Comment: A similar undercovered story of conflicting interest and disaster profiteering by those in the top echelon of the U.S. Government is of Defense Secretary Donald Rumsfeld’s connections to Gilead Sciences, the biotech company that owns the rights to Tamiflu—the influenza remedy that is now the most-sought after drug in the world. This story was brought forward by Fortune senior writer, Nelson D. Schwartz, on October 31, 2005 in an article titled “Rumsfeld’s growing stake in Tamiflu,” and by F. William Engdahl for GlobalResearch, on October 30, 2005, in an article titled “Is avian flu another Pentagon hoax?”

Rumsfeld served as Gilead’s chairman from 1997 until he joined the Bush administration in 2001, and he still holds a Gilead stake valued at between $5 million and $25 million, according to Federal Financial Disclosures filed by Rumsfeld.
The forms don’t reveal the exact number of shares Rumsfeld owns, but whipped up fears of an avian flu pandemic and the ensuing scramble for Tamiflu sent Gilead’s stock from $35 to $47 in 2005, making the Pentagon chief, already one of the wealthiest members of the Bush cabinet, at least $1 million richer.

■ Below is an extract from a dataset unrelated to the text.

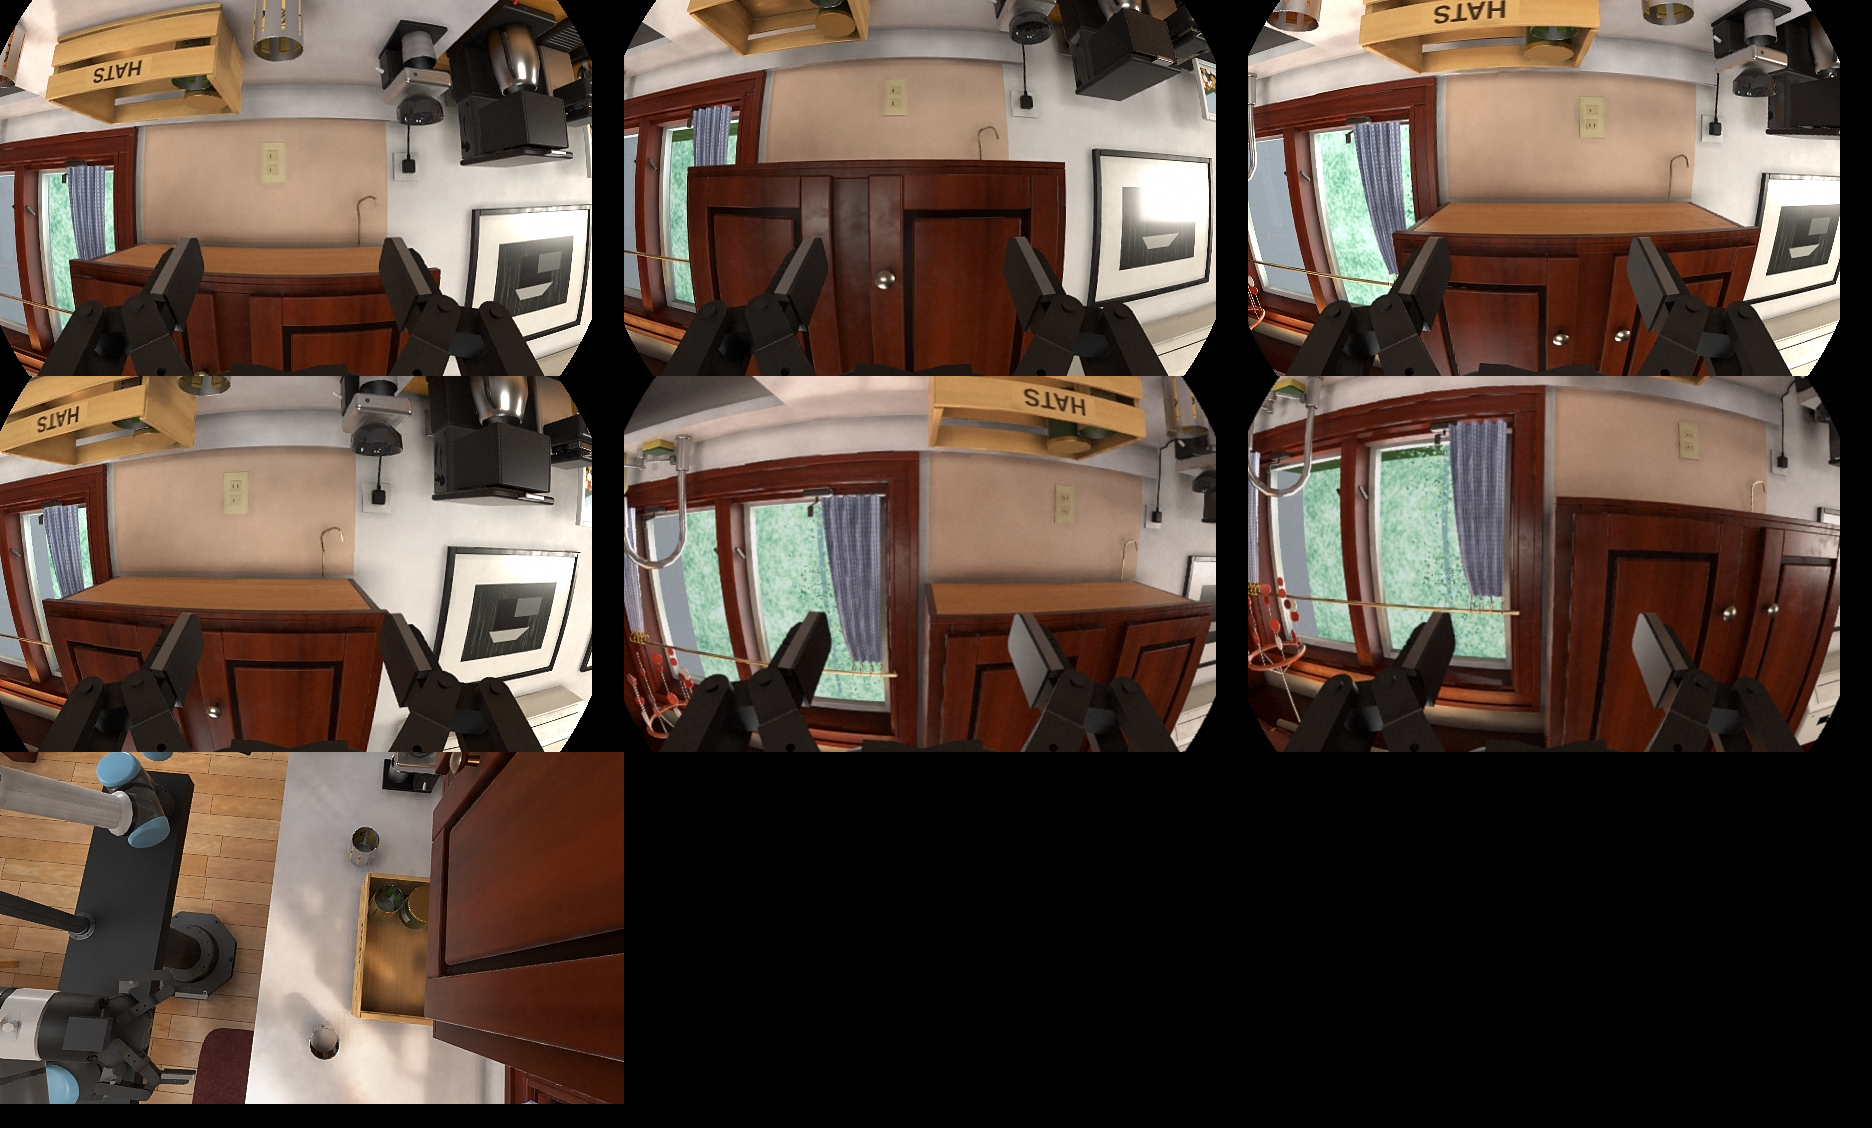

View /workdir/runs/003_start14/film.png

What’s more, the federal government is emerging as one of the world’s biggest customers for Tamiflu. In July 2005, the Pentagon ordered $58 million worth of the treatment for U.S. troops around the world, and Congress is considering a multibillion dollar purchase. Roche expects 2005 sales for Tamiflu to total at about $1 billion, compared with $258 million in 2004.

Physicist Challenges Official 9-11 Story

Sources:
Deseret Morning News, November 10, 2005
Title: “Y. Professor Thinks Bombs, Not Planes, Toppled WTC”
Author: Elaine Jarvik

Brigham Young University website, Winter 2005
Title: “Why Indeed Did the WTC Buildings Collapse?”
Author: Steven E. Jones

Deseret Morning News, January 26, 2006
Title: “BYU professor's group accuses U.S. officials of lying about 9/11”
Author: Elaine Jarvik

Faculty Evaluator: John Kramer
Student Researchers: David Abbott and Courtney Wilcox

Research into the events of September 11 by Brigham Young University physics professor, Steven E. Jones, concludes that the official explanation for the collapse of the World Trade Center (WTC) buildings is implausible according to laws of physics. Jones is calling for an independent, international scientific investigation “guided not by politicized notions and constraints but rather by observations and calculations.”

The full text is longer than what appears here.